High nitrogen input increases the total spikelets but decreases the high-density grain content in hybrid indica rice

Nitrogen (N) application strongly affects both the total spikelets and grain weight in rice (Oryza sativa L.), thereby affecting grain yield. Grain weight is closely related to the grain-filling process after the heading stage, and can be regarded as a combination of grain size and grain density (GD). However, there is a lack of information about the response of GD in rice to N. Here, we examined in a lager panicle hybrid indica rice at two field experimental sites the responses of grain traits (including GD), grain yield, and yield components to various N treatments and their relationships with each other. In this study, the grains with six GD ranges were fractionated into the light grain (1.00 g ml−1 ≤ GD < 1.15 g ml−1) and heavy grain or high-density grain (GD ≥ 1.15 g ml−1). High N application increased the total spikelets m−2, but did not result in high grain yield due to reduced grain weight (seed-setting rate and 1000-grain weight). Reduction of the 1000-grain weight under high N was related to the decrease in grain volume and high-density grain content (the ratio of the weights of high-density grains to the total grains weight). As N application increased from 0 to 225 kg ha−1, on average, the high-density grain content decreased by 31.93 %, from 78.21 % to 53.24 %. Grain plumpness and GD were the main factors affecting grain weight.

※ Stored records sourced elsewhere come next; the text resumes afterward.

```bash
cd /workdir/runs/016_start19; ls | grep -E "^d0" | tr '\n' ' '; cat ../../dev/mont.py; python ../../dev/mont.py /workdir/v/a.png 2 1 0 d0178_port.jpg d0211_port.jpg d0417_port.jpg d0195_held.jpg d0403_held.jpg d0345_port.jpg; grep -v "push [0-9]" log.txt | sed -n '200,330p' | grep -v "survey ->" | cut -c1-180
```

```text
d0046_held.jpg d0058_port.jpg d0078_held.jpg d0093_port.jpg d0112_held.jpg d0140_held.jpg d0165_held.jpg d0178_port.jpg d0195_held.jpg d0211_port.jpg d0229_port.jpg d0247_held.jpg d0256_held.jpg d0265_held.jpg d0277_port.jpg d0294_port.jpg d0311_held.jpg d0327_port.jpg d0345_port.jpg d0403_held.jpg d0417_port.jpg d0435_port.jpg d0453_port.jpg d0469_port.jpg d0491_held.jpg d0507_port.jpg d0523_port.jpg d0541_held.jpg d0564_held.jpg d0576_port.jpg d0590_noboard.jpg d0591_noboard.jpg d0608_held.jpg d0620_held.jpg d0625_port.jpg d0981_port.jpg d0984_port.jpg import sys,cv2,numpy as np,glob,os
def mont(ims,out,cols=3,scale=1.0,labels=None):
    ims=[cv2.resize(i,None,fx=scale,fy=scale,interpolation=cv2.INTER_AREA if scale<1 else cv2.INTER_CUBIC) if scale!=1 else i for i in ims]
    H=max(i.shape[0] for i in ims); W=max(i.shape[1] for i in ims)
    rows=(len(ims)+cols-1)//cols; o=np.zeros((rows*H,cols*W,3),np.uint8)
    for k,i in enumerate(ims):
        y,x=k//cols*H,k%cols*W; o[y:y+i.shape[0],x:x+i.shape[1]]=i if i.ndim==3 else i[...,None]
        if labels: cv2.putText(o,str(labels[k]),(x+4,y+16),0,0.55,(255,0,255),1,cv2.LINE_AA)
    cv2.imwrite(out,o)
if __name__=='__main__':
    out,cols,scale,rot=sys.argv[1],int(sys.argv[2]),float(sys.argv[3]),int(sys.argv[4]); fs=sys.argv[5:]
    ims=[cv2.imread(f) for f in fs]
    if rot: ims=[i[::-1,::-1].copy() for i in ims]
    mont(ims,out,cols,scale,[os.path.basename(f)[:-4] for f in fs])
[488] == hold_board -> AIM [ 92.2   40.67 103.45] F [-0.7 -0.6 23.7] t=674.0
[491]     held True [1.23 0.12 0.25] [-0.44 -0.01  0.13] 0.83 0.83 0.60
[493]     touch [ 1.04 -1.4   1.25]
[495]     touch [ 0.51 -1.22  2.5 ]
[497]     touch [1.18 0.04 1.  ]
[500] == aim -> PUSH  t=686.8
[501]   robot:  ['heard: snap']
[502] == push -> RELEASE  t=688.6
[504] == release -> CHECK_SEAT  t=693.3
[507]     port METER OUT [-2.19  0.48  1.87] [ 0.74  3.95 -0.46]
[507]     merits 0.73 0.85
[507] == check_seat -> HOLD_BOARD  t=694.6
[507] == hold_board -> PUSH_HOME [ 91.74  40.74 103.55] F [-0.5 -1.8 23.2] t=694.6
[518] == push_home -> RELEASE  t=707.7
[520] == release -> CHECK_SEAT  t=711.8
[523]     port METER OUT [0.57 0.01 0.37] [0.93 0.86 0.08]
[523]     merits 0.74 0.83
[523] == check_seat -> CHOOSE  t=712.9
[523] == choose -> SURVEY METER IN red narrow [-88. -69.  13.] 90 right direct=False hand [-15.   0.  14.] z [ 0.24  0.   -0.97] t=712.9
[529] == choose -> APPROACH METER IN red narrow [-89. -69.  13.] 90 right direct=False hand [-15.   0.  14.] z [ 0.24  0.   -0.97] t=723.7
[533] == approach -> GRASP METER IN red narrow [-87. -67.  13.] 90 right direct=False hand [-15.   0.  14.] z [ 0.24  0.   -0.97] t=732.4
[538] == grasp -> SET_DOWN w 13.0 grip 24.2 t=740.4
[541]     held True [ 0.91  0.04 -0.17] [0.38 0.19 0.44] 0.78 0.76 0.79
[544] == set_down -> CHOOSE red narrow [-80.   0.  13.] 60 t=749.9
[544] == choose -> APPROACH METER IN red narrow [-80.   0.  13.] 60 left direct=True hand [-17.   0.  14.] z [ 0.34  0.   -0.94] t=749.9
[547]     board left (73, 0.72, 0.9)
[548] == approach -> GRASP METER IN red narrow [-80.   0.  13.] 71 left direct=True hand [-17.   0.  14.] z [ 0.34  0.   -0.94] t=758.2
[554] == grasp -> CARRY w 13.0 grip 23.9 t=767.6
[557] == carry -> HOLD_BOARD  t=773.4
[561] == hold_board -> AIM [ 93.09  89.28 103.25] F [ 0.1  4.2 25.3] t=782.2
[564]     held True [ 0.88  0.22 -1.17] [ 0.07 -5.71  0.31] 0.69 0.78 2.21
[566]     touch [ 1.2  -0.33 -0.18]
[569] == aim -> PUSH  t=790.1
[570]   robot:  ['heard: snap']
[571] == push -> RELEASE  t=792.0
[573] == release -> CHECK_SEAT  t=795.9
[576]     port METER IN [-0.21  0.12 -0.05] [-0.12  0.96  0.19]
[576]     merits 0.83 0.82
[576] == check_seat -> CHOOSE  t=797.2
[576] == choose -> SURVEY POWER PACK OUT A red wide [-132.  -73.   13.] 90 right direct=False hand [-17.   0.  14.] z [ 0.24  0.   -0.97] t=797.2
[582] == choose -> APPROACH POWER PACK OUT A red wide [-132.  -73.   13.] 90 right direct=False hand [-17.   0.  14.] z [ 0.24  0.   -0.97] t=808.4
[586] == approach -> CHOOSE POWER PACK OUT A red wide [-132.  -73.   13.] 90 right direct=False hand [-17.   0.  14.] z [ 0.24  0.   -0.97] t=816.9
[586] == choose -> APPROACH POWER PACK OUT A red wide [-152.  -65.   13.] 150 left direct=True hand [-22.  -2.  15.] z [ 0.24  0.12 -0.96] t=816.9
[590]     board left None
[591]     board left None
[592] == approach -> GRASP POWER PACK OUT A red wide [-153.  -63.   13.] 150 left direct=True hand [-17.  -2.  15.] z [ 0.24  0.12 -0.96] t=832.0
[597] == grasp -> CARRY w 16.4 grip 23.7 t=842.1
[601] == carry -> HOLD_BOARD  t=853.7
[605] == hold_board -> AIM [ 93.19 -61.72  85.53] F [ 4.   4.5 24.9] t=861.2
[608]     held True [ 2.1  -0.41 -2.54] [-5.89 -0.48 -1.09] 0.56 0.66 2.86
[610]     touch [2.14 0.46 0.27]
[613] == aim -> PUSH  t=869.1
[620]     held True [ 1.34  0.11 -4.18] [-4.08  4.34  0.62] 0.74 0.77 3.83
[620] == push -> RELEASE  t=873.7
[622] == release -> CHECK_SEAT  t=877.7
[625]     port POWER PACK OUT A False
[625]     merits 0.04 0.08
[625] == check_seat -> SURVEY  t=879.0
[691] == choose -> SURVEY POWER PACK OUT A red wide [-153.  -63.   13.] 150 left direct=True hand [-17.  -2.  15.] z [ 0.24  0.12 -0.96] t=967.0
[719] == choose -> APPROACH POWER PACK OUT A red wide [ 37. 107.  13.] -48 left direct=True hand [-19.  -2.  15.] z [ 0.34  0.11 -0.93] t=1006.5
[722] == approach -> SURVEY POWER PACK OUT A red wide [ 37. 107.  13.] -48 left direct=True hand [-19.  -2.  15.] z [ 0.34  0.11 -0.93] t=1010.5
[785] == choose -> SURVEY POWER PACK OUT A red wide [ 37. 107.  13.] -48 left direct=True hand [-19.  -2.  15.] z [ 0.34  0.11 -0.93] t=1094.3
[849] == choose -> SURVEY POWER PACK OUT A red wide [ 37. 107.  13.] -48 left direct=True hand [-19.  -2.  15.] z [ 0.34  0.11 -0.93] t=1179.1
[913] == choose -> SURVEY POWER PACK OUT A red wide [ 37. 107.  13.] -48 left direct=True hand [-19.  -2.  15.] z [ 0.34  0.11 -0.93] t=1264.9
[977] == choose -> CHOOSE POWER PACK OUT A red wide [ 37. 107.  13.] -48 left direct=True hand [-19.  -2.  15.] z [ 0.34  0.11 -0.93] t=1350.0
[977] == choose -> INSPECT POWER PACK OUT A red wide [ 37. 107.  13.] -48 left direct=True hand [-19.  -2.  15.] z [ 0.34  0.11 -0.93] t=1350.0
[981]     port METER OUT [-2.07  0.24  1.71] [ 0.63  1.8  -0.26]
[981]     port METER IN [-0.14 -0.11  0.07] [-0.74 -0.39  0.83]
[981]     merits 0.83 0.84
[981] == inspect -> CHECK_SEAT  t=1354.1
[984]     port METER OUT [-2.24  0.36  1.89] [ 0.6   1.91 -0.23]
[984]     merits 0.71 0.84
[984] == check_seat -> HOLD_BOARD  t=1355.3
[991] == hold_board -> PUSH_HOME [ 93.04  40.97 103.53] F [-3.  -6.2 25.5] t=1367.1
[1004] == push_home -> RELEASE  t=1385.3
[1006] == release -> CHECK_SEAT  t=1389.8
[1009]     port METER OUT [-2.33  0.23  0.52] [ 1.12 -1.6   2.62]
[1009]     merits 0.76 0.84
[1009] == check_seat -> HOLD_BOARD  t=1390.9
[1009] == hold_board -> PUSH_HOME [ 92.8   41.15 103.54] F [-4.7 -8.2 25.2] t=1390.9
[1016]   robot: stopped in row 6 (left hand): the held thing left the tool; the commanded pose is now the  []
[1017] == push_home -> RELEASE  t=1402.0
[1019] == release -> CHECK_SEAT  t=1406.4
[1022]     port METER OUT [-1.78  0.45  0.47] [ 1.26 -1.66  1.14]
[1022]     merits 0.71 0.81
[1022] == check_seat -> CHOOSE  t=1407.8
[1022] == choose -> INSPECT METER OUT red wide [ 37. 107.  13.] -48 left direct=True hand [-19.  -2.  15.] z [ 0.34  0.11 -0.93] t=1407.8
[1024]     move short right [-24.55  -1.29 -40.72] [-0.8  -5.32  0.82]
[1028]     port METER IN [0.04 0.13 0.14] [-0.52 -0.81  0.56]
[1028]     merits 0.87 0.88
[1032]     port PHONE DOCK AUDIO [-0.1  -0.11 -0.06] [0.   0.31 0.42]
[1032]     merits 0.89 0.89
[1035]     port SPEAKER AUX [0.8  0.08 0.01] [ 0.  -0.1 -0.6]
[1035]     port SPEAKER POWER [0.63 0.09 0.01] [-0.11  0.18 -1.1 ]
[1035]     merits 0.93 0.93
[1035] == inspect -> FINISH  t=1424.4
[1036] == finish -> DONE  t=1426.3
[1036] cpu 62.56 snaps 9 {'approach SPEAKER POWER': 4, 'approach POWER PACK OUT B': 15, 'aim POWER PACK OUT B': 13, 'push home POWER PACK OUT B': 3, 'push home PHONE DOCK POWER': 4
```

GD was more important to the grain weight when grain size was smaller, and plumpness degree and GD were both crucial for grain weight when grain volume was larger. Compared with light grains, heavy grains had higher amylose content and lower crude protein content. These results indicated that the constraint and compensation relationship between spikelet number and grain weight in rice was also reflected in the equilibrium between grain size and GD. Although high N input in rice production increased the total spikelets m−2, high N input decreased the grain volume, especially the high-density grain content.